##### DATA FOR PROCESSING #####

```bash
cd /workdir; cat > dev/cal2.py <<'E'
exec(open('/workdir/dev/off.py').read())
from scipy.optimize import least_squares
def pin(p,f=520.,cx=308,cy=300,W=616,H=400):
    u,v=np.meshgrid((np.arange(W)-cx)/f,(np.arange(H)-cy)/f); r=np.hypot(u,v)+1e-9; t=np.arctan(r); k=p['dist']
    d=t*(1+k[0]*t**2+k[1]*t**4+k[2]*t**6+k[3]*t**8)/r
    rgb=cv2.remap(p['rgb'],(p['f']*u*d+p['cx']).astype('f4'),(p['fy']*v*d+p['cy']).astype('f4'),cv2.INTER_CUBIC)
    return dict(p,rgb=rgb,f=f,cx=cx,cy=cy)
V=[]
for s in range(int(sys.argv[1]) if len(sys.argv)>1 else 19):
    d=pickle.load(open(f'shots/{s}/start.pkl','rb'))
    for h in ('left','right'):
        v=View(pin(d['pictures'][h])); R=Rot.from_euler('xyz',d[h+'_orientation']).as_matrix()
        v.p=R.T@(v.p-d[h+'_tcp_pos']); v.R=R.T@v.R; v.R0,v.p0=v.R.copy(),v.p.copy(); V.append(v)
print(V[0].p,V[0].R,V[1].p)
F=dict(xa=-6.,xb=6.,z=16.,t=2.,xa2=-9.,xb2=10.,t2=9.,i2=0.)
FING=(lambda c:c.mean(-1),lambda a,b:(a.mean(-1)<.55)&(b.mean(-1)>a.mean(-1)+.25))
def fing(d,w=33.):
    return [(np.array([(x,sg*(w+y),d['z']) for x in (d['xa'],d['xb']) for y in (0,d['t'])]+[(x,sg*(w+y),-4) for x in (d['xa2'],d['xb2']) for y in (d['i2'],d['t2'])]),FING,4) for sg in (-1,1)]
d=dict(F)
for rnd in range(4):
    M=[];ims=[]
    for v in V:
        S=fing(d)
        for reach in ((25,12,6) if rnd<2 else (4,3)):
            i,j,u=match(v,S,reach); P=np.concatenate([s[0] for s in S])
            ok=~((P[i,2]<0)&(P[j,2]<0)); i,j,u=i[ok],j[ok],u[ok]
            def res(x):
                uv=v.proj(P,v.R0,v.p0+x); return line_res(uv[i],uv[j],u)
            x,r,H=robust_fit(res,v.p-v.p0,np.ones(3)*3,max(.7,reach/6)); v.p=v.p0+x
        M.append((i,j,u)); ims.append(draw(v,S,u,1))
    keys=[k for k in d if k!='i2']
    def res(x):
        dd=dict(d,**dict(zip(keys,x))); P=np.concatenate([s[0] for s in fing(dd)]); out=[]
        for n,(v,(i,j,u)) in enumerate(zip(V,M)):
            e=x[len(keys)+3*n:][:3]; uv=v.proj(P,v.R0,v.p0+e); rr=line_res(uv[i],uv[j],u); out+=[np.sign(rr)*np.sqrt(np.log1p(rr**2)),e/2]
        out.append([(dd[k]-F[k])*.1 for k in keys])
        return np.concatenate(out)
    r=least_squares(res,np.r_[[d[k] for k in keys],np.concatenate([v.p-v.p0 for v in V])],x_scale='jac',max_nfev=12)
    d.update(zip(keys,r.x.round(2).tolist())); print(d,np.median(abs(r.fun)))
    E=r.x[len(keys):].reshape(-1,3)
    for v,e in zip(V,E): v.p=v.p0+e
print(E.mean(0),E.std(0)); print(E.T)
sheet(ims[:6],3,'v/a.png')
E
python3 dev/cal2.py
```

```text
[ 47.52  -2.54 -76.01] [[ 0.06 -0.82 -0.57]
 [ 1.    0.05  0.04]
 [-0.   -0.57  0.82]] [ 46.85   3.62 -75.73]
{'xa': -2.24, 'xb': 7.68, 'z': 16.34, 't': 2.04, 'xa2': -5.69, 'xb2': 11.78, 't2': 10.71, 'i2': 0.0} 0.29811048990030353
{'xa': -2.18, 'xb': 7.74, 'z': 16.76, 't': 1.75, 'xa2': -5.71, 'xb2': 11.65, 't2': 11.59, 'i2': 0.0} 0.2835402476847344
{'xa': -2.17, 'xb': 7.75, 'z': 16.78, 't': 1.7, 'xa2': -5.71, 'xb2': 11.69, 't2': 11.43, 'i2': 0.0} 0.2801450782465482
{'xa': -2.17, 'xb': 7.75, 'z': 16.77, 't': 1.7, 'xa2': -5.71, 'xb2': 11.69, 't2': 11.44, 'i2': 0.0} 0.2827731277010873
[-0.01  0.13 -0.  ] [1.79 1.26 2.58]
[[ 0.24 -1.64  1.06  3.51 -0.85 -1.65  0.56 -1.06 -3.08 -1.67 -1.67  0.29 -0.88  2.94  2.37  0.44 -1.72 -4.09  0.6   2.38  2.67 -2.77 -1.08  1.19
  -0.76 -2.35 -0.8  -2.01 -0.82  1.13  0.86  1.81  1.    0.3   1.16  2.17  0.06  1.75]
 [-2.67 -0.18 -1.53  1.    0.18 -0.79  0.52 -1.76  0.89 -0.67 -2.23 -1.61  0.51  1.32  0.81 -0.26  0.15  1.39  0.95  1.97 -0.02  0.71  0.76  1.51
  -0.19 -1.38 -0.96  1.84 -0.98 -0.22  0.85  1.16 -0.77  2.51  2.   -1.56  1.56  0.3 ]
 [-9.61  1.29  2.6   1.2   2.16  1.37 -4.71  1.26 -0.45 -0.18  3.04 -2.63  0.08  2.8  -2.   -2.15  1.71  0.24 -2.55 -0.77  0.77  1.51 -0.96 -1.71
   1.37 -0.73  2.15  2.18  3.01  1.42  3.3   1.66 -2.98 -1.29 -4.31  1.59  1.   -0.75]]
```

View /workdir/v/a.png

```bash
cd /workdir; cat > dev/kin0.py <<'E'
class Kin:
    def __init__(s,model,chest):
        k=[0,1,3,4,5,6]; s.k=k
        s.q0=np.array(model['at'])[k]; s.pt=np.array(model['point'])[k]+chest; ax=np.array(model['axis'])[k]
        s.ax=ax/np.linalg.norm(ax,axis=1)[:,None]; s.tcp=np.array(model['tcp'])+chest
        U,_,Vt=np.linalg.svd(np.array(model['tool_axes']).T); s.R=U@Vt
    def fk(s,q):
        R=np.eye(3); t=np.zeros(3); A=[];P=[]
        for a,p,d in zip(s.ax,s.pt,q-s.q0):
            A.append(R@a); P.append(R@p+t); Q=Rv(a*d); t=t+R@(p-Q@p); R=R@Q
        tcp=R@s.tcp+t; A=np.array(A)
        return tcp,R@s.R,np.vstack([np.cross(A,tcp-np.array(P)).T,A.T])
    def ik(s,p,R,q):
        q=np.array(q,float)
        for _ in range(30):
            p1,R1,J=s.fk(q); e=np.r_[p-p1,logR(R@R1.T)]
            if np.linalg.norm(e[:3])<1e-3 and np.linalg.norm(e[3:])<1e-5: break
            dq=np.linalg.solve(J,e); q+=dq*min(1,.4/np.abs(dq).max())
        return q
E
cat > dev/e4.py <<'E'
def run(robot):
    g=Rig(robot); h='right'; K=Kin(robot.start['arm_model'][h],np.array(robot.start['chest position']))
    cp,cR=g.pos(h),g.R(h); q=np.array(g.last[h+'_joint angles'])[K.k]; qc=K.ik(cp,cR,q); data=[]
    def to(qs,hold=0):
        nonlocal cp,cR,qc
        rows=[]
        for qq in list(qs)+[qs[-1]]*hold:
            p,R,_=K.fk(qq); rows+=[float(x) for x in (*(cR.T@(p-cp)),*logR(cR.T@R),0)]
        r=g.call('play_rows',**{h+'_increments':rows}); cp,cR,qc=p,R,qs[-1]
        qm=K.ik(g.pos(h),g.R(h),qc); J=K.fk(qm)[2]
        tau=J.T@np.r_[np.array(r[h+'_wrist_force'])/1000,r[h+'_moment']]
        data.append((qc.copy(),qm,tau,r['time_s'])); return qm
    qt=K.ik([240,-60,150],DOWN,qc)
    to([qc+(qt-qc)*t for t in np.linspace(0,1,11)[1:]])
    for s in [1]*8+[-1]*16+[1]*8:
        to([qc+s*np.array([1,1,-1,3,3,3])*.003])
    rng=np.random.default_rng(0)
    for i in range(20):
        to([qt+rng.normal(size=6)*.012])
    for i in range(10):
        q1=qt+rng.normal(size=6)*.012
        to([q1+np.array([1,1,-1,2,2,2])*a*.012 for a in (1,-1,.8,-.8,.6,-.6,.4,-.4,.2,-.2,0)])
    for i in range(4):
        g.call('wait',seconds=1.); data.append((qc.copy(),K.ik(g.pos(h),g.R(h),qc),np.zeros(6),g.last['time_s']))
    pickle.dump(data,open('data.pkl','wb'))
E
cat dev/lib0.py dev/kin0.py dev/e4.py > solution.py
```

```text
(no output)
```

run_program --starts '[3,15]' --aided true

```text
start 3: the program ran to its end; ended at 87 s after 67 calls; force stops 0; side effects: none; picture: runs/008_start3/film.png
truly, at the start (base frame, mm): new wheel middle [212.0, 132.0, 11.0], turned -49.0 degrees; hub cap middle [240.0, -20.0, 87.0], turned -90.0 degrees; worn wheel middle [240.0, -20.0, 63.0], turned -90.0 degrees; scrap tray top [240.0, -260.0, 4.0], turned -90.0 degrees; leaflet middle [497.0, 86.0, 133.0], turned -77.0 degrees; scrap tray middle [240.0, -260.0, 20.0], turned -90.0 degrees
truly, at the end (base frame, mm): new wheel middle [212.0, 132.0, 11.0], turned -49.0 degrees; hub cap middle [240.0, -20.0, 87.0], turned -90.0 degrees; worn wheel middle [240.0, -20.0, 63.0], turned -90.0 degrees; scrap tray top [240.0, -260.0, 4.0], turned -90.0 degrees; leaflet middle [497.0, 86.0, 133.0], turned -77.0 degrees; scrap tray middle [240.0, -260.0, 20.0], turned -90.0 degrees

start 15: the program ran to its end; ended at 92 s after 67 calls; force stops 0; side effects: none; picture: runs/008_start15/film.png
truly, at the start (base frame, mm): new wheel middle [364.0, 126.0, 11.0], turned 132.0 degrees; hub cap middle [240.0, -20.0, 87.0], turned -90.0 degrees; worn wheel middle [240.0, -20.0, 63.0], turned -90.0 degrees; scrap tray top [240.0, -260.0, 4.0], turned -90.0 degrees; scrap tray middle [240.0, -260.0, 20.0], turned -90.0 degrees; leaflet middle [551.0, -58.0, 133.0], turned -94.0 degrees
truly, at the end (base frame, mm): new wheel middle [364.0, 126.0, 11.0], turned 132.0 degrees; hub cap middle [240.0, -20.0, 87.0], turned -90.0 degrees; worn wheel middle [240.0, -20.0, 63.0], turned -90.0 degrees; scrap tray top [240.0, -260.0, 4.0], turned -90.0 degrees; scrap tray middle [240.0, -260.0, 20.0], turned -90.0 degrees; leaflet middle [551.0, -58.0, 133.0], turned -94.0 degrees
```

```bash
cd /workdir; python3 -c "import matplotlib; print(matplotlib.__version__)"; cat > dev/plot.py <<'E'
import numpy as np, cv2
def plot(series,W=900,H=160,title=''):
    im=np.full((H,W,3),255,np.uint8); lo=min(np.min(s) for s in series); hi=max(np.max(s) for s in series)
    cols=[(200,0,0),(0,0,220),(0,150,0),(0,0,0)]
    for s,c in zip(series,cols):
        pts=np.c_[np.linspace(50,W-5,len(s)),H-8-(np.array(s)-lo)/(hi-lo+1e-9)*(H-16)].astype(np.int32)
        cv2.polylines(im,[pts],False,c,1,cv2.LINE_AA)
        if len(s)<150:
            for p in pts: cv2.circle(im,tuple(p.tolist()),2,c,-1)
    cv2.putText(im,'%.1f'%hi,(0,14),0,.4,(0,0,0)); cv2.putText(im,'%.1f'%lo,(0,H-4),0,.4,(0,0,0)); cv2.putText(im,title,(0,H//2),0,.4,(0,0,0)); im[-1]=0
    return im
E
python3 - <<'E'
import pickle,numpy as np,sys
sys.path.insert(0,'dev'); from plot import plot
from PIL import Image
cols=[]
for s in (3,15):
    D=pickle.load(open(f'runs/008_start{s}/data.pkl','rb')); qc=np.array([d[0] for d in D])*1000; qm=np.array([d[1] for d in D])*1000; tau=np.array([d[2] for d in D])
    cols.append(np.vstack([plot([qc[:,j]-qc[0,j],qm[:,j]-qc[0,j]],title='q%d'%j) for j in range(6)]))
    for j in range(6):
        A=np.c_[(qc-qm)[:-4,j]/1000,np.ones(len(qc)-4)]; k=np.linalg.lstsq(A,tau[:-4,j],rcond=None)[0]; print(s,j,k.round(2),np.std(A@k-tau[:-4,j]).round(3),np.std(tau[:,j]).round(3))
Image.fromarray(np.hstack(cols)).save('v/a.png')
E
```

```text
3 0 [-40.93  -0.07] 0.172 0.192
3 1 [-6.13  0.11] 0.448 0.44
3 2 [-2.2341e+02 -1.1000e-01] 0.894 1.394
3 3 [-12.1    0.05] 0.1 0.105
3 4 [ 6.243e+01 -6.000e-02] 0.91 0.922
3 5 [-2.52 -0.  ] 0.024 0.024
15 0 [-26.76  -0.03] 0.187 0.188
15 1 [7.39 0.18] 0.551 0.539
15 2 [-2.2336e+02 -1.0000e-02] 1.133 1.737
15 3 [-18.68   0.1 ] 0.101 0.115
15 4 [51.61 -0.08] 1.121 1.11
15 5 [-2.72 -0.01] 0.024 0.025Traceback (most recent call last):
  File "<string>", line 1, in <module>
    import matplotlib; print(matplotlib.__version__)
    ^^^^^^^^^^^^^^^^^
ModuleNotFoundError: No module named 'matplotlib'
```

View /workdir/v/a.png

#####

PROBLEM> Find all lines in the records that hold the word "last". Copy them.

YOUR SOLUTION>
    cp,cR=g.pos(h),g.R(h); q=np.array(g.last[h+'_joint angles'])[K.k]; qc=K.ik(cp,cR,q); data=[]
        g.call('wait',seconds=1.); data.append((qc.copy(),K.ik(g.pos(h),g.R(h),qc),np.zeros(6),g.last['time_s']))
15 5 [-2.72 -0.01] 0.024 0.025Traceback (most recent call last):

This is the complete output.